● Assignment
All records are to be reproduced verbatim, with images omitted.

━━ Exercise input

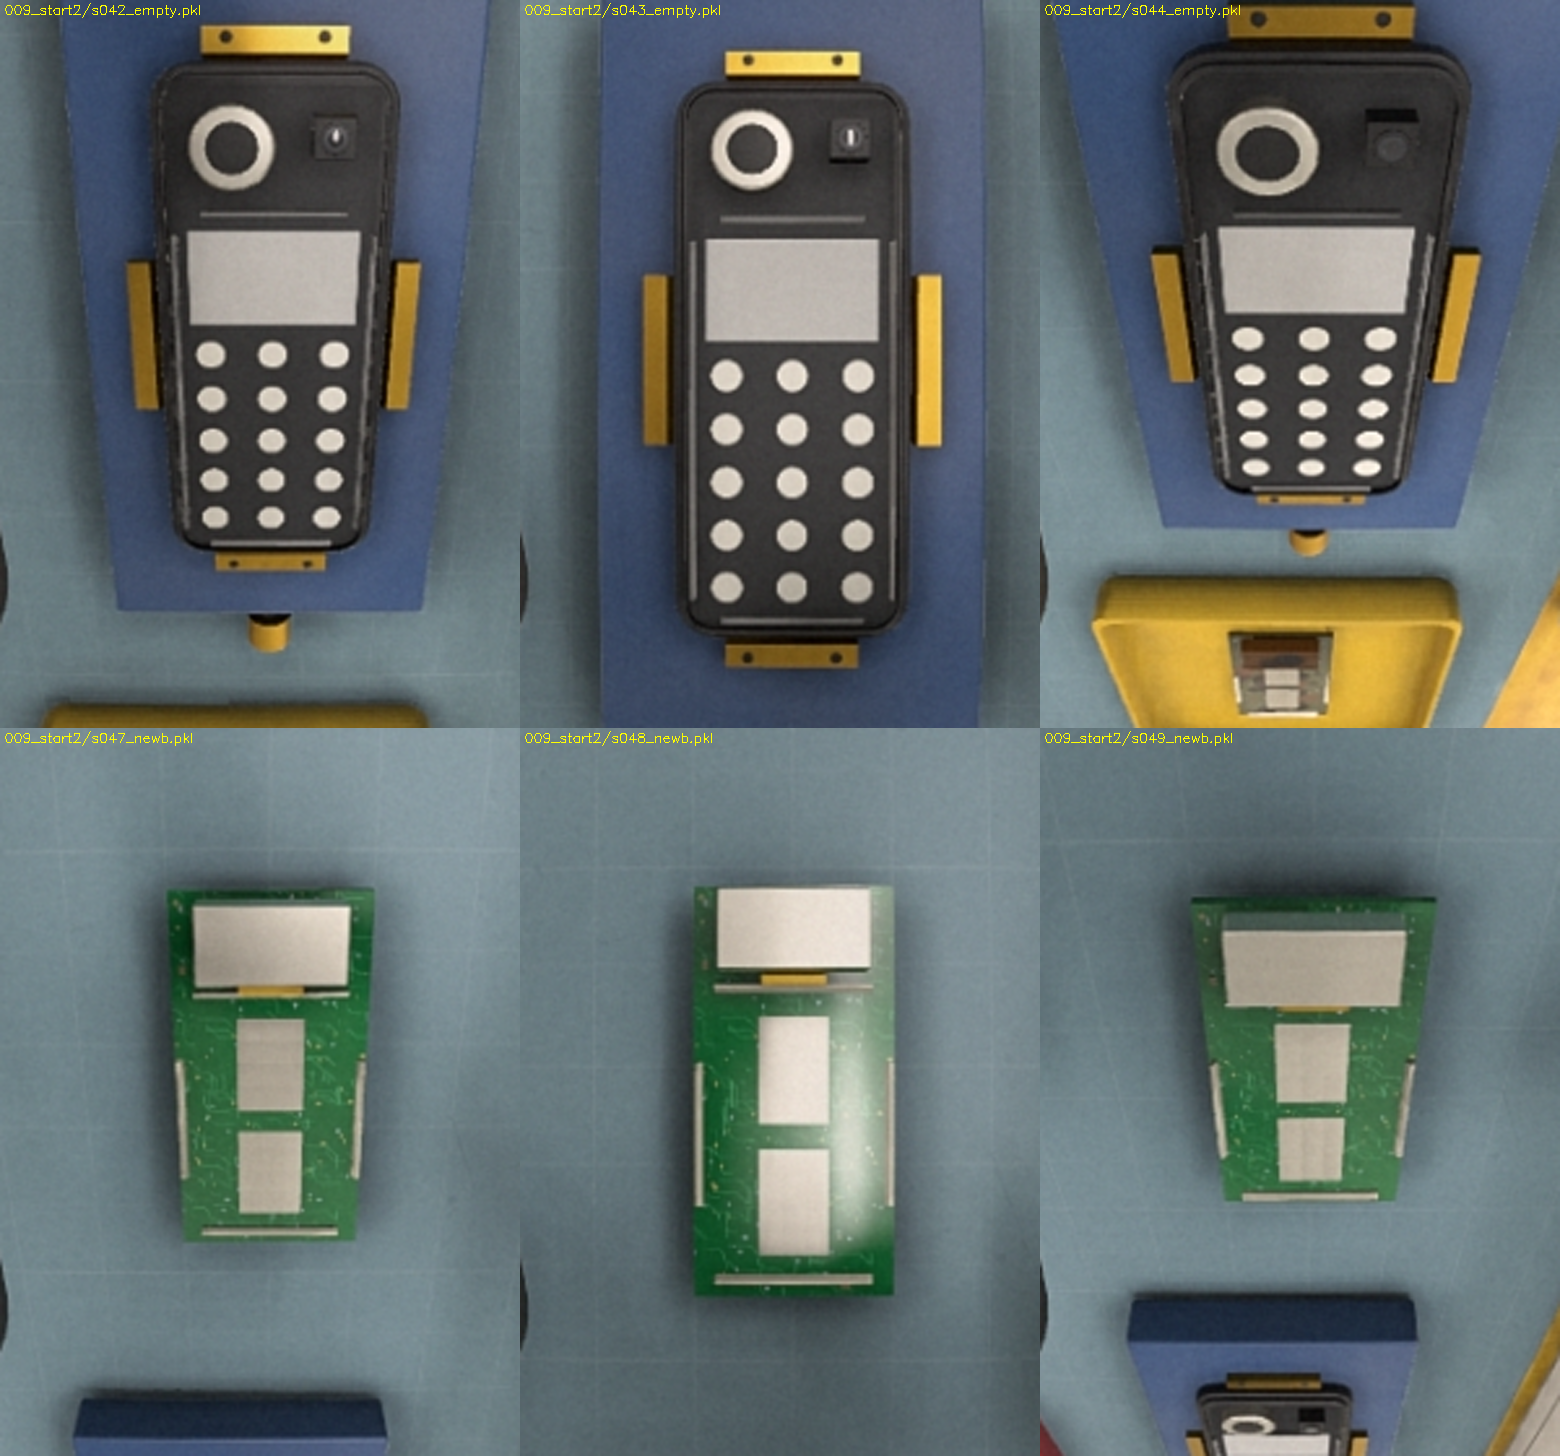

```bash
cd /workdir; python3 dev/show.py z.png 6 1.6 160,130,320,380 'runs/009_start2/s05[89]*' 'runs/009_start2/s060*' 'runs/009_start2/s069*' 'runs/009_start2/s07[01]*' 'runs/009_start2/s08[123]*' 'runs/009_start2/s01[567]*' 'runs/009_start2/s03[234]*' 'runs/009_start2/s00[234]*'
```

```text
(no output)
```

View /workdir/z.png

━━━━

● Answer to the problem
```bash
cd /workdir; python3 dev/show.py z.png 6 1.6 160,130,320,380 'runs/009_start2/s05[89]*' 'runs/009_start2/s060*' 'runs/009_start2/s069*' 'runs/009_start2/s07[01]*' 'runs/009_start2/s08[123]*' 'runs/009_start2/s01[567]*' 'runs/009_start2/s03[234]*' 'runs/009_start2/s00[234]*'
```

```text
(no output)
```

View /workdir/z.png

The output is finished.